Many people still choose hotels for convenience. The accommodations vary from luxury suites to no-frills motel rooms. A few even invest in homes and condominiums, on the odds that their political mandate will last more than a few years. But more and more legislators are renting apartments because of the lower cost and because they provide room for their families.
Rep. Vernon G. James of Weeksville was first elected to the House in 1945. He moved into the Sir Walter and stayed there for two terms. He recalls how the corner rooms all ended in 17 and were reserved for senators. They provided an ideal place for caucusing.
“We’d gather around and discuss the happenings of the day and plan strategy,” he says.
The Sir Walter’s era ended about 1963, when the Legislative Building was constructed on Jones Street and the legislators no longer needed to use their hotel rooms as offices.
When legislators gather these days, the Brownestone on Hillsborough Street tends to be the hotel of choice.
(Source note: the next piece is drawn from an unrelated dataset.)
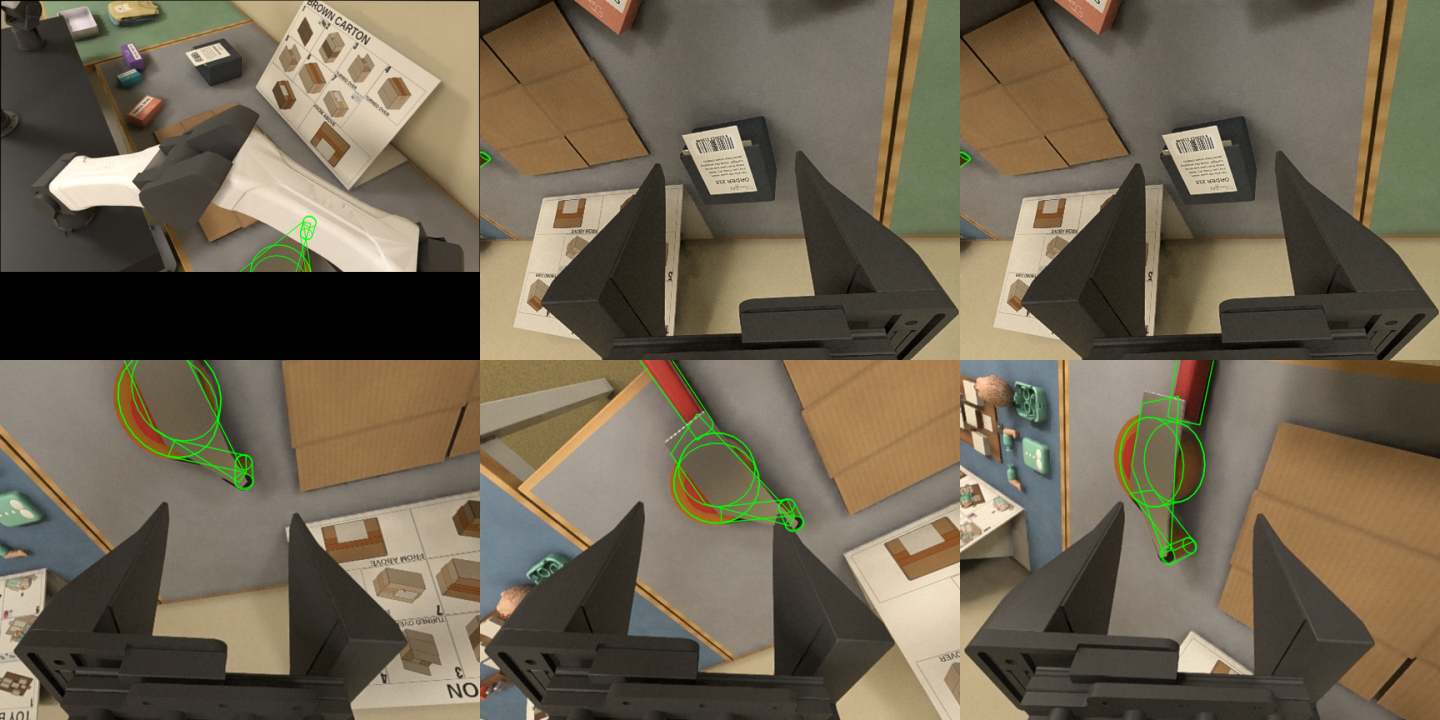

Many freshmen choose to live there so they can make important contacts with more experienced members. The coffee shop is a good place to find them in the morning going over the day’s schedule. There are other advantages to hotel life as well, including maid service, room service, laundry service and someone to take messages 24 hours a day. …
Other legislators save pennies and shoe leather by bunking at the Journey’s End, two blocks northwest of the Legislative building. The price is right – $30 a day for a single; $40 double. ... Breakfast at the Journey’s End is complimentary and so is a chat with Sunny, the opinionated parrot in the lobby. Certain senators became so fond of the place that their rooms were named for them. Former Sen. Ralph H. Scott occupied Room 110 for many years.
For the most part, the legislators are a quiet bunch as motel guests go, says Ione Simpson, the general manager. However, she does recall one incident when the girlfriend of a certain legislator confronted the legislator’s wife in his hotel room.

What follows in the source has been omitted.